Upside down on a car? You can't just give it back

Last year, a record 1.67 million cars and trucks were repossessed representing a 12% increase over 2007. Unfortunately, this isn’t too surprising since in the first quarter of 2007, 29 percent of consumers owed more on their vehicles than they were worth. Being upside down on an auto loan leaves some struggling consumers with few choices. However, in most cases, it pays to do everything you can to avoid a repossession. Consider the following.

-A repossession is a repossession—voluntary or not. Being nice only matters so much. A voluntary repossession and an involuntary repossession affect your credit the same way. The main benefit of turning in the car yourself is that you might avoid being stranded when your car is taken from the grocery store parking lot. Other than that, the only difference is that if you voluntarily return your vehicle you could save on some fees associated with its collection. Either way, the notation will remain on your credit bureau file for seven years.

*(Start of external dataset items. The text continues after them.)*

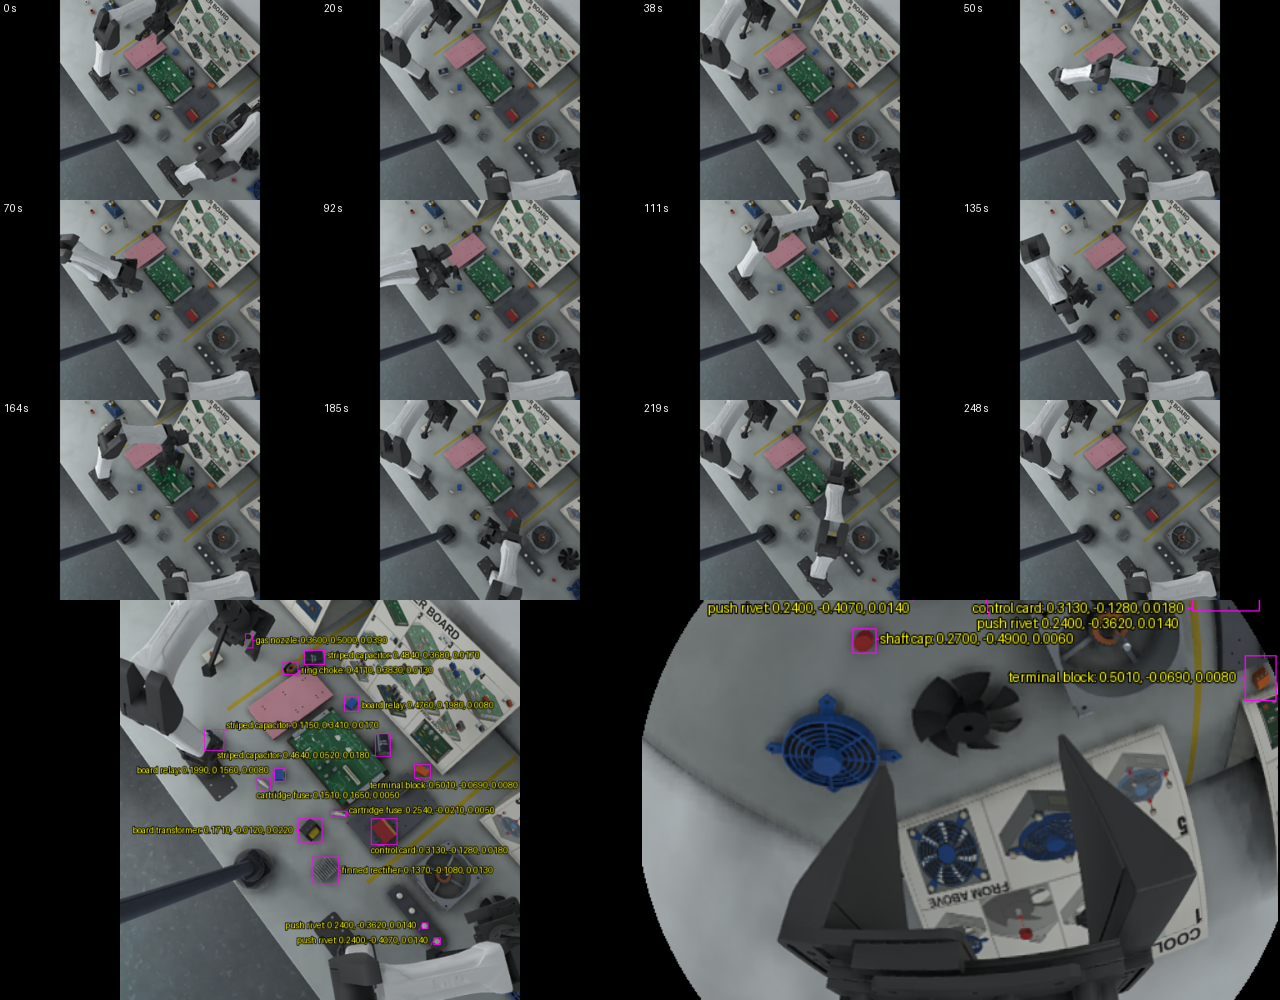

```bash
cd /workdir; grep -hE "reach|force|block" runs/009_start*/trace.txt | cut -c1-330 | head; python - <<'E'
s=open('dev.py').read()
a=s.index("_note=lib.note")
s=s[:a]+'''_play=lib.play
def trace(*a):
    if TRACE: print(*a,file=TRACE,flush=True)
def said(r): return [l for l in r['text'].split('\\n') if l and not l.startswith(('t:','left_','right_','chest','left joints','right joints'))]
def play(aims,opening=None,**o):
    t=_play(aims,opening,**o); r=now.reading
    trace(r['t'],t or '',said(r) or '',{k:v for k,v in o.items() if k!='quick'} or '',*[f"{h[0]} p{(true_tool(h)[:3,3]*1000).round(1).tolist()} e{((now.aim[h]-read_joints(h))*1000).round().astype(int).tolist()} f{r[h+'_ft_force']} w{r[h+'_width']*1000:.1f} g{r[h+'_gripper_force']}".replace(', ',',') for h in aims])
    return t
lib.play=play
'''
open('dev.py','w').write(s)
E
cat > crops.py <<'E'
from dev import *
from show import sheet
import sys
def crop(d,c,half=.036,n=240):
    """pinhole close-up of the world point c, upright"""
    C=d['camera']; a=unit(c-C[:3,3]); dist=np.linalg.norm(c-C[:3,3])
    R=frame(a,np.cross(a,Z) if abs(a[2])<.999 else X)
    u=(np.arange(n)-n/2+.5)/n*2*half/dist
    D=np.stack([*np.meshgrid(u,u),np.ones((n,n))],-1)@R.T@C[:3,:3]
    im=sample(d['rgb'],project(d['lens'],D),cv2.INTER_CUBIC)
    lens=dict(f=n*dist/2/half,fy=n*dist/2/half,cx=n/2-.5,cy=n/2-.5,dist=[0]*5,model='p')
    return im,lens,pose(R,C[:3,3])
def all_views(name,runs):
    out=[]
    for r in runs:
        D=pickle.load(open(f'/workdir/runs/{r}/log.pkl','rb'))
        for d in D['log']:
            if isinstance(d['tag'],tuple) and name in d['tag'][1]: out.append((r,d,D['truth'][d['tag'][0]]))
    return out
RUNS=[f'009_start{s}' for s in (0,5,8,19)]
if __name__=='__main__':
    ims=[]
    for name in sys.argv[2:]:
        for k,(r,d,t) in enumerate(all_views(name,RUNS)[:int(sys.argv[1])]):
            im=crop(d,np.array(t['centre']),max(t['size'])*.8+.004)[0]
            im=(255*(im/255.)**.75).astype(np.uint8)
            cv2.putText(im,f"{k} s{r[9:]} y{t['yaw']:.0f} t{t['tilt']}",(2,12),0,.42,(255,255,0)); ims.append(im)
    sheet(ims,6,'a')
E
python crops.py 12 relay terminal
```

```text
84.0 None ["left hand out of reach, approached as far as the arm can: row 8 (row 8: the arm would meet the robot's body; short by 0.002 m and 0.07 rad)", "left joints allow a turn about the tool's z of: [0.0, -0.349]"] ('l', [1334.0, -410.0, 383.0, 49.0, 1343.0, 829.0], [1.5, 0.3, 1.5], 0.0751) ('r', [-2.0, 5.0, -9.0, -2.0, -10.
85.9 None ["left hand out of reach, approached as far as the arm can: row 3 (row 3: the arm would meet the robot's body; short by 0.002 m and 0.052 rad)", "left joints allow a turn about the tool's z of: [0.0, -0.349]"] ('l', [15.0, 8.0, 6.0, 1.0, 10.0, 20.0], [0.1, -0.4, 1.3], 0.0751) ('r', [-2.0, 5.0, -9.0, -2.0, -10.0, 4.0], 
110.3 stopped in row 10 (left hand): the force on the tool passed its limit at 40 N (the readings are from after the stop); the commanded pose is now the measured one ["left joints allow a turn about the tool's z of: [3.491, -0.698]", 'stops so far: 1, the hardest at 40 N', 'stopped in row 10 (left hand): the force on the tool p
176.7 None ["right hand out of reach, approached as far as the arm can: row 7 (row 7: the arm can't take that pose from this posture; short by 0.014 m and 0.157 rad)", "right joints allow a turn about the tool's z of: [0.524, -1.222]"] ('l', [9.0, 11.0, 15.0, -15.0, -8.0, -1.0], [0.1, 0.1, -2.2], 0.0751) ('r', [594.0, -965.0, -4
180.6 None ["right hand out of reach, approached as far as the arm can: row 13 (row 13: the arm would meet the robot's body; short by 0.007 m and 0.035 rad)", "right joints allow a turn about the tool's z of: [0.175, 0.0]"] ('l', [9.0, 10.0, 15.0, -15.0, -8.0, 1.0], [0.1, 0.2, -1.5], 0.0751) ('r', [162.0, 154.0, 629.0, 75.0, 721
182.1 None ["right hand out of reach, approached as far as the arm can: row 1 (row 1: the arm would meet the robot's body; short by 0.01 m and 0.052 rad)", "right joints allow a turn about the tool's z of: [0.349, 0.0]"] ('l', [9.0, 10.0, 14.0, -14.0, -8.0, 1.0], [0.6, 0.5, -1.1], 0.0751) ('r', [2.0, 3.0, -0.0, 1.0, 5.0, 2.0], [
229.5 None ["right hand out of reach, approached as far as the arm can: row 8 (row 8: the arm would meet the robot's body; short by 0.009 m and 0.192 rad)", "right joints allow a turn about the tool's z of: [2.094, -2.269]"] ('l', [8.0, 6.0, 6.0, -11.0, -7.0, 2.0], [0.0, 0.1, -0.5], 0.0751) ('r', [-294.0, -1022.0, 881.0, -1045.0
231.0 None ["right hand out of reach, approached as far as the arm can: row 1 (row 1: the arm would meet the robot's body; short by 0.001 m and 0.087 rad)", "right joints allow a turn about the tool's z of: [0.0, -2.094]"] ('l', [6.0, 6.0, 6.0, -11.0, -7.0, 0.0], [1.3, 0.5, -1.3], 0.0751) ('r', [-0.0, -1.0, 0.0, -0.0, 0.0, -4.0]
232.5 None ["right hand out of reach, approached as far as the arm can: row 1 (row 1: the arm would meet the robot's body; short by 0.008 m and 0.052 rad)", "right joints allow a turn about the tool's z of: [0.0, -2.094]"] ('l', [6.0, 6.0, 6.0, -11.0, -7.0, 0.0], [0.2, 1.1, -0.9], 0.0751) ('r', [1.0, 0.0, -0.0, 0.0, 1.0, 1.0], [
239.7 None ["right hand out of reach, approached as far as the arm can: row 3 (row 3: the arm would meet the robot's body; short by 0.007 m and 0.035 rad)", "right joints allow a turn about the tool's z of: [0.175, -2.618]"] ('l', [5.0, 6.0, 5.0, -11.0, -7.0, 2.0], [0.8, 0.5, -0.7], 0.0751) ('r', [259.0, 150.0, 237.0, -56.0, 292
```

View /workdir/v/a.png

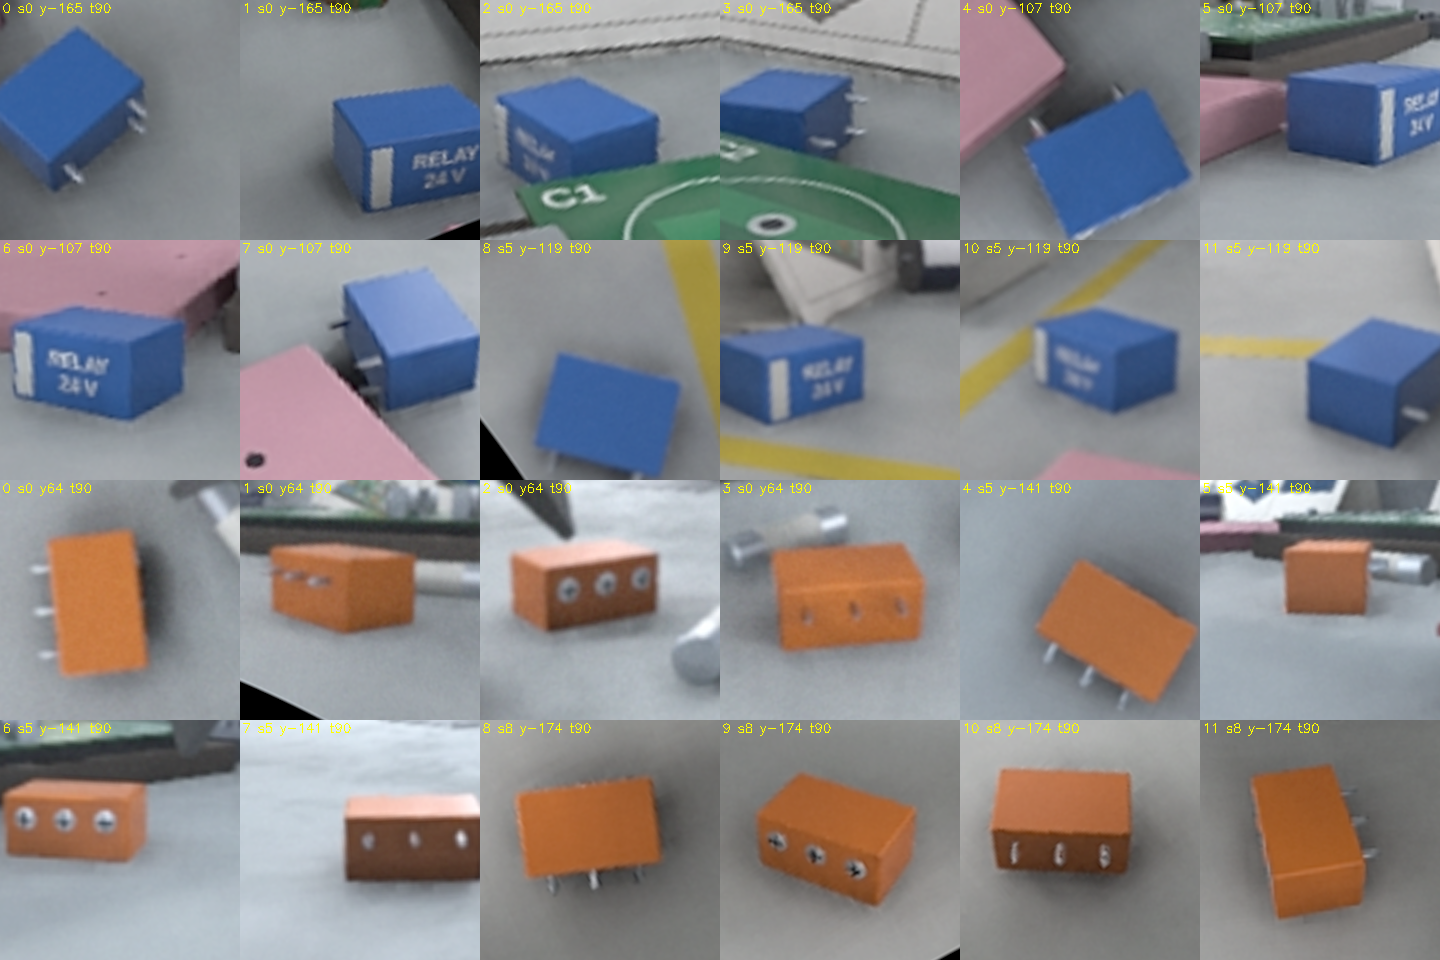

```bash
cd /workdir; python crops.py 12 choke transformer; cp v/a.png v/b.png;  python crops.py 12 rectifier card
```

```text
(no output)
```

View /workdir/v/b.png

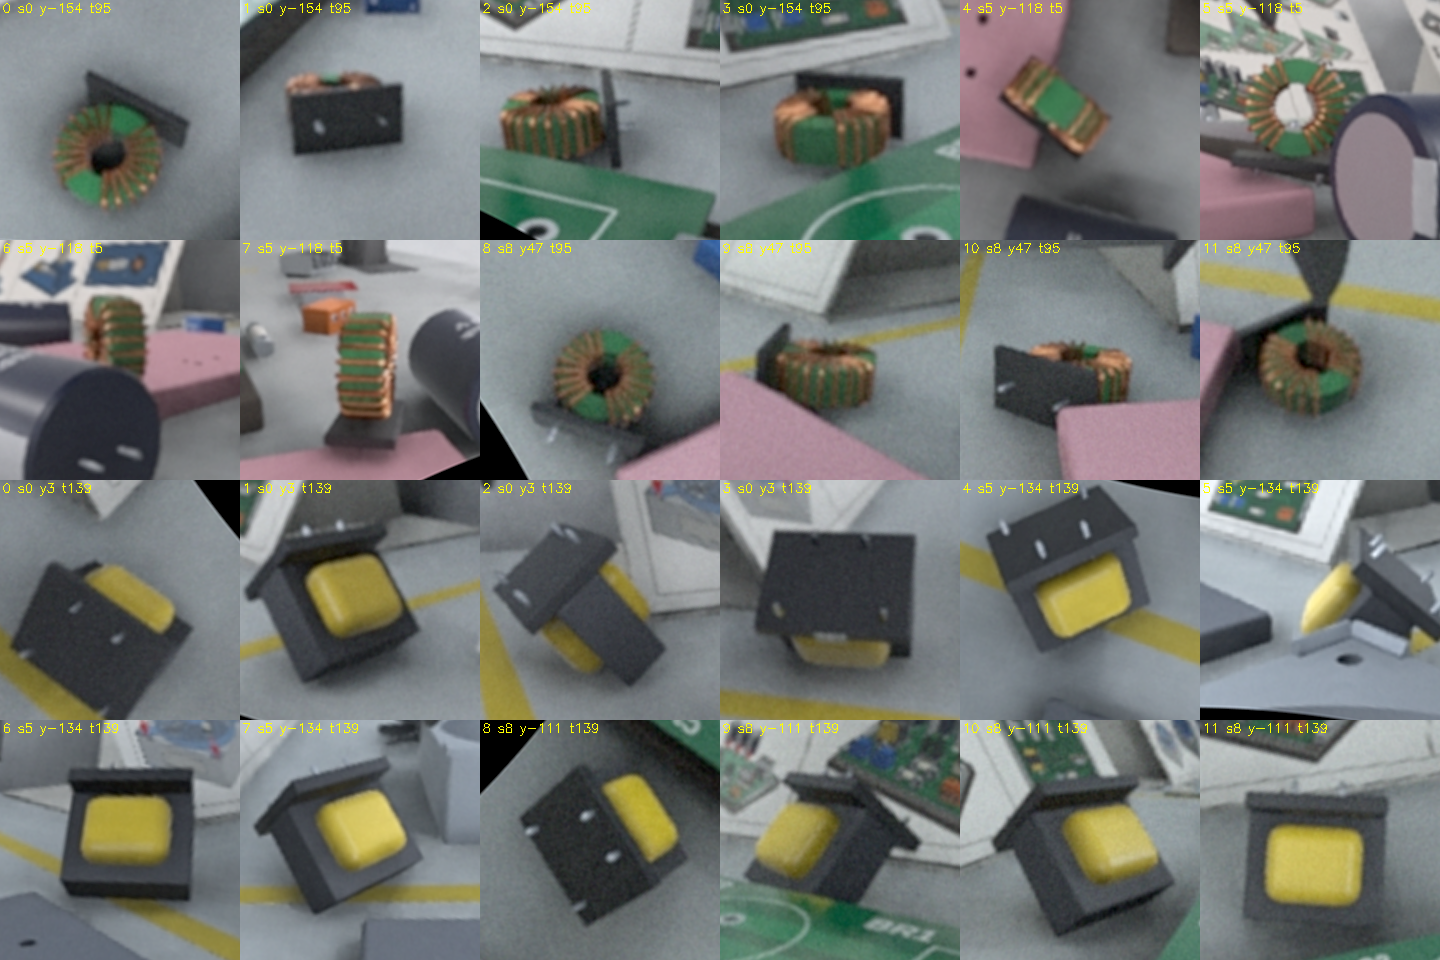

-Your obligations may not end after the vehicle is repossessed. After a vehicle is repossessed, the lender will most likely sell it to the highest bidder and apply the proceeds of the sale to the balance owed on the car. If the sale price is not sufficient to pay the balance due, there will be a "deficiency balance" remaining. Yes, contrary to popular belief, you will be legally obligated to pay this deficiency balance. If you do not pay this balance, the creditor can possibly sue you in an effort to try and collect.

-Cosigners are equally responsible. If you have a cosigner, and you value your relationship with them, do not let your vehicle go back as a repossession. Not only will the repossession appear on the cosigner’s report, but they are also legally responsible for any deficiency balance.

The most significant impact of repossession has nothing to do with money. In addition to losing something you most likely want and need, having it taken away can leave you feeling violated and vulnerable.

If you ever have trouble making your vehicle loan payments, communicate with your lender. Many creditors have hardship programs in place to help people experiencing temporary set-backs. For example, your lender may grant an extension, meaning that the past due amount can be paid at the end of your loan. Another option may be for the lender to rewrite your loan to reduce your monthly payments.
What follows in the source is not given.